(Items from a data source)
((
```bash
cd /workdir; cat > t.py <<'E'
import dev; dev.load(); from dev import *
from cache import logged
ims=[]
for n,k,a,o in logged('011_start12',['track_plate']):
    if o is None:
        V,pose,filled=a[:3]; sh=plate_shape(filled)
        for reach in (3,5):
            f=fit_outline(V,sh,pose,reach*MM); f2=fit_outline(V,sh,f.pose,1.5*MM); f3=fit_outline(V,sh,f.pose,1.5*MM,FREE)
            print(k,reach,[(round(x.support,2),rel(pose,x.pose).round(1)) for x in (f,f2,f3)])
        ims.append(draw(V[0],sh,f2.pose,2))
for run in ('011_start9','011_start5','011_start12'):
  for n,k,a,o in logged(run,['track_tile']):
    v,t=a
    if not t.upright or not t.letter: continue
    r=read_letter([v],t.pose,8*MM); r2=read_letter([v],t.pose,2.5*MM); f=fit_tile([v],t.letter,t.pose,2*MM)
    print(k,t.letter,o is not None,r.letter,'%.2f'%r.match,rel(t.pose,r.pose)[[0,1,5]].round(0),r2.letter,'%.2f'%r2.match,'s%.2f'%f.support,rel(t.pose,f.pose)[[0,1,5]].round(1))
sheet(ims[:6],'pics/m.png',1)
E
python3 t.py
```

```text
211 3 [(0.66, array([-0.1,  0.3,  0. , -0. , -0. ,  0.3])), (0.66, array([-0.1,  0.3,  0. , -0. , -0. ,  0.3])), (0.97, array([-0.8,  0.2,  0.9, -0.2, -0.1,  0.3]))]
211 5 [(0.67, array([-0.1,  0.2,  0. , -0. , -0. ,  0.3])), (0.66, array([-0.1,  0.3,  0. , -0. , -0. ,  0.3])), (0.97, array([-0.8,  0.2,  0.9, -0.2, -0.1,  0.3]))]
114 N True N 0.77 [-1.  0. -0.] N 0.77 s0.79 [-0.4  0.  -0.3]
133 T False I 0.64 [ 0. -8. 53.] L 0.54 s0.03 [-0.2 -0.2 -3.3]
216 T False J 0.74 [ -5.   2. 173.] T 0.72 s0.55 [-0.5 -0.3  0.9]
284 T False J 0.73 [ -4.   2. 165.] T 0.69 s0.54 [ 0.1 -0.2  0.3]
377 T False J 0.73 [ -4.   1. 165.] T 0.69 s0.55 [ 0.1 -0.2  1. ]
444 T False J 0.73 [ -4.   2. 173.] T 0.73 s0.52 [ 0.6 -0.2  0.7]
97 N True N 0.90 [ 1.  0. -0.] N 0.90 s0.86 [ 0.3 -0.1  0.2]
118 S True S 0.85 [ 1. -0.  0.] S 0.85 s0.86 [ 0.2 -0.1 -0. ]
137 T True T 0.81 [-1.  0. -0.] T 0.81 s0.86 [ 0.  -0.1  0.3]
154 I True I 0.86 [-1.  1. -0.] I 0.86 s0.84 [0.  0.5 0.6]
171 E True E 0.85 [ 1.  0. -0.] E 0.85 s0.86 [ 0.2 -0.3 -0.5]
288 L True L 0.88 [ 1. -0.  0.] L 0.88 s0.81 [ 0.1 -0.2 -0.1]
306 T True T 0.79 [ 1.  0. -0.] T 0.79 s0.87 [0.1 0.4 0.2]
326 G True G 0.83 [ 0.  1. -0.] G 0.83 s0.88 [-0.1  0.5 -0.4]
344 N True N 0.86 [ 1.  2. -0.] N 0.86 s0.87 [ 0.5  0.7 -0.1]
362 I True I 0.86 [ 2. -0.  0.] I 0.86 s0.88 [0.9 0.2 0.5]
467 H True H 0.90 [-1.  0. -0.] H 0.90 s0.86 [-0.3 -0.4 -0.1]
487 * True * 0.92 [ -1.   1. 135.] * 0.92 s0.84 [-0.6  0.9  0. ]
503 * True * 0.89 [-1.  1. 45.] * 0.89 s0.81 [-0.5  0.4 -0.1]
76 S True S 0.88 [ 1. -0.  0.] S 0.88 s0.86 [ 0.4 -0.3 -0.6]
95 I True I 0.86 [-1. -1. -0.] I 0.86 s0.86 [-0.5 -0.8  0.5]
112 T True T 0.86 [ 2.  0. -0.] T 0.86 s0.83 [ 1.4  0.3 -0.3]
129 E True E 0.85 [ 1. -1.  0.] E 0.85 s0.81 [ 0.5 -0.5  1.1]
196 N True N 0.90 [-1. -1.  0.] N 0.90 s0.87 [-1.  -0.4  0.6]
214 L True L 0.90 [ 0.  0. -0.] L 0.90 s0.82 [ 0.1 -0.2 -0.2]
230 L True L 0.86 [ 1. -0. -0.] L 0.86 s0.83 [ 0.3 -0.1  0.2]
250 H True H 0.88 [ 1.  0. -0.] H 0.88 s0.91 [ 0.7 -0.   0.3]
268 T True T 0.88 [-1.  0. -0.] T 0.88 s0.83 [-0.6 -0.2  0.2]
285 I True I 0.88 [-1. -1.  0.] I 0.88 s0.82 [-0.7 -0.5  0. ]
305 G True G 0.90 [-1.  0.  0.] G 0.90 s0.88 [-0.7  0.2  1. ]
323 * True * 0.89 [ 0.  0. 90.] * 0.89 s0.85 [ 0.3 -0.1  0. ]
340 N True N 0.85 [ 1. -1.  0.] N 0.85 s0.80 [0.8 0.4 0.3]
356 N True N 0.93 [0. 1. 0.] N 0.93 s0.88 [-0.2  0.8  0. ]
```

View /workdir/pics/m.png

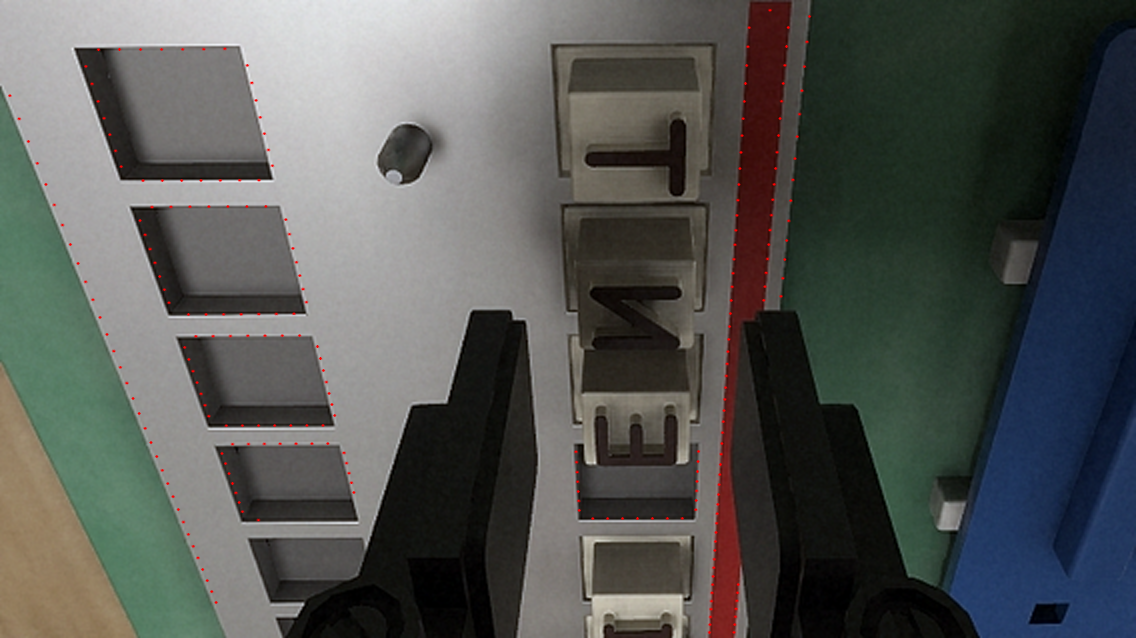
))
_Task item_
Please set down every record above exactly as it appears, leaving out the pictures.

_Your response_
```bash
cd /workdir; cat > t.py <<'E'
import dev; dev.load(); from dev import *
from cache import logged
ims=[]
for n,k,a,o in logged('011_start12',['track_plate']):
    if o is None:
        V,pose,filled=a[:3]; sh=plate_shape(filled)
        for reach in (3,5):
            f=fit_outline(V,sh,pose,reach*MM); f2=fit_outline(V,sh,f.pose,1.5*MM); f3=fit_outline(V,sh,f.pose,1.5*MM,FREE)
            print(k,reach,[(round(x.support,2),rel(pose,x.pose).round(1)) for x in (f,f2,f3)])
        ims.append(draw(V[0],sh,f2.pose,2))
for run in ('011_start9','011_start5','011_start12'):
  for n,k,a,o in logged(run,['track_tile']):
    v,t=a
    if not t.upright or not t.letter: continue
    r=read_letter([v],t.pose,8*MM); r2=read_letter([v],t.pose,2.5*MM); f=fit_tile([v],t.letter,t.pose,2*MM)
    print(k,t.letter,o is not None,r.letter,'%.2f'%r.match,rel(t.pose,r.pose)[[0,1,5]].round(0),r2.letter,'%.2f'%r2.match,'s%.2f'%f.support,rel(t.pose,f.pose)[[0,1,5]].round(1))
sheet(ims[:6],'pics/m.png',1)
E
python3 t.py
```

```text
211 3 [(0.66, array([-0.1,  0.3,  0. , -0. , -0. ,  0.3])), (0.66, array([-0.1,  0.3,  0. , -0. , -0. ,  0.3])), (0.97, array([-0.8,  0.2,  0.9, -0.2, -0.1,  0.3]))]
211 5 [(0.67, array([-0.1,  0.2,  0. , -0. , -0. ,  0.3])), (0.66, array([-0.1,  0.3,  0. , -0. , -0. ,  0.3])), (0.97, array([-0.8,  0.2,  0.9, -0.2, -0.1,  0.3]))]
114 N True N 0.77 [-1.  0. -0.] N 0.77 s0.79 [-0.4  0.  -0.3]
133 T False I 0.64 [ 0. -8. 53.] L 0.54 s0.03 [-0.2 -0.2 -3.3]
216 T False J 0.74 [ -5.   2. 173.] T 0.72 s0.55 [-0.5 -0.3  0.9]
284 T False J 0.73 [ -4.   2. 165.] T 0.69 s0.54 [ 0.1 -0.2  0.3]
377 T False J 0.73 [ -4.   1. 165.] T 0.69 s0.55 [ 0.1 -0.2  1. ]
444 T False J 0.73 [ -4.   2. 173.] T 0.73 s0.52 [ 0.6 -0.2  0.7]
97 N True N 0.90 [ 1.  0. -0.] N 0.90 s0.86 [ 0.3 -0.1  0.2]
118 S True S 0.85 [ 1. -0.  0.] S 0.85 s0.86 [ 0.2 -0.1 -0. ]
137 T True T 0.81 [-1.  0. -0.] T 0.81 s0.86 [ 0.  -0.1  0.3]
154 I True I 0.86 [-1.  1. -0.] I 0.86 s0.84 [0.  0.5 0.6]
171 E True E 0.85 [ 1.  0. -0.] E 0.85 s0.86 [ 0.2 -0.3 -0.5]
288 L True L 0.88 [ 1. -0.  0.] L 0.88 s0.81 [ 0.1 -0.2 -0.1]
306 T True T 0.79 [ 1.  0. -0.] T 0.79 s0.87 [0.1 0.4 0.2]
326 G True G 0.83 [ 0.  1. -0.] G 0.83 s0.88 [-0.1  0.5 -0.4]
344 N True N 0.86 [ 1.  2. -0.] N 0.86 s0.87 [ 0.5  0.7 -0.1]
362 I True I 0.86 [ 2. -0.  0.] I 0.86 s0.88 [0.9 0.2 0.5]
467 H True H 0.90 [-1.  0. -0.] H 0.90 s0.86 [-0.3 -0.4 -0.1]
487 * True * 0.92 [ -1.   1. 135.] * 0.92 s0.84 [-0.6  0.9  0. ]
503 * True * 0.89 [-1.  1. 45.] * 0.89 s0.81 [-0.5  0.4 -0.1]
76 S True S 0.88 [ 1. -0.  0.] S 0.88 s0.86 [ 0.4 -0.3 -0.6]
95 I True I 0.86 [-1. -1. -0.] I 0.86 s0.86 [-0.5 -0.8  0.5]
112 T True T 0.86 [ 2.  0. -0.] T 0.86 s0.83 [ 1.4  0.3 -0.3]
129 E True E 0.85 [ 1. -1.  0.] E 0.85 s0.81 [ 0.5 -0.5  1.1]
196 N True N 0.90 [-1. -1.  0.] N 0.90 s0.87 [-1.  -0.4  0.6]
214 L True L 0.90 [ 0.  0. -0.] L 0.90 s0.82 [ 0.1 -0.2 -0.2]
230 L True L 0.86 [ 1. -0. -0.] L 0.86 s0.83 [ 0.3 -0.1  0.2]
250 H True H 0.88 [ 1.  0. -0.] H 0.88 s0.91 [ 0.7 -0.   0.3]
268 T True T 0.88 [-1.  0. -0.] T 0.88 s0.83 [-0.6 -0.2  0.2]
285 I True I 0.88 [-1. -1.  0.] I 0.88 s0.82 [-0.7 -0.5  0. ]
305 G True G 0.90 [-1.  0.  0.] G 0.90 s0.88 [-0.7  0.2  1. ]
323 * True * 0.89 [ 0.  0. 90.] * 0.89 s0.85 [ 0.3 -0.1  0. ]
340 N True N 0.85 [ 1. -1.  0.] N 0.85 s0.80 [0.8 0.4 0.3]
356 N True N 0.93 [0. 1. 0.] N 0.93 s0.88 [-0.2  0.8  0. ]
```

View /workdir/pics/m.png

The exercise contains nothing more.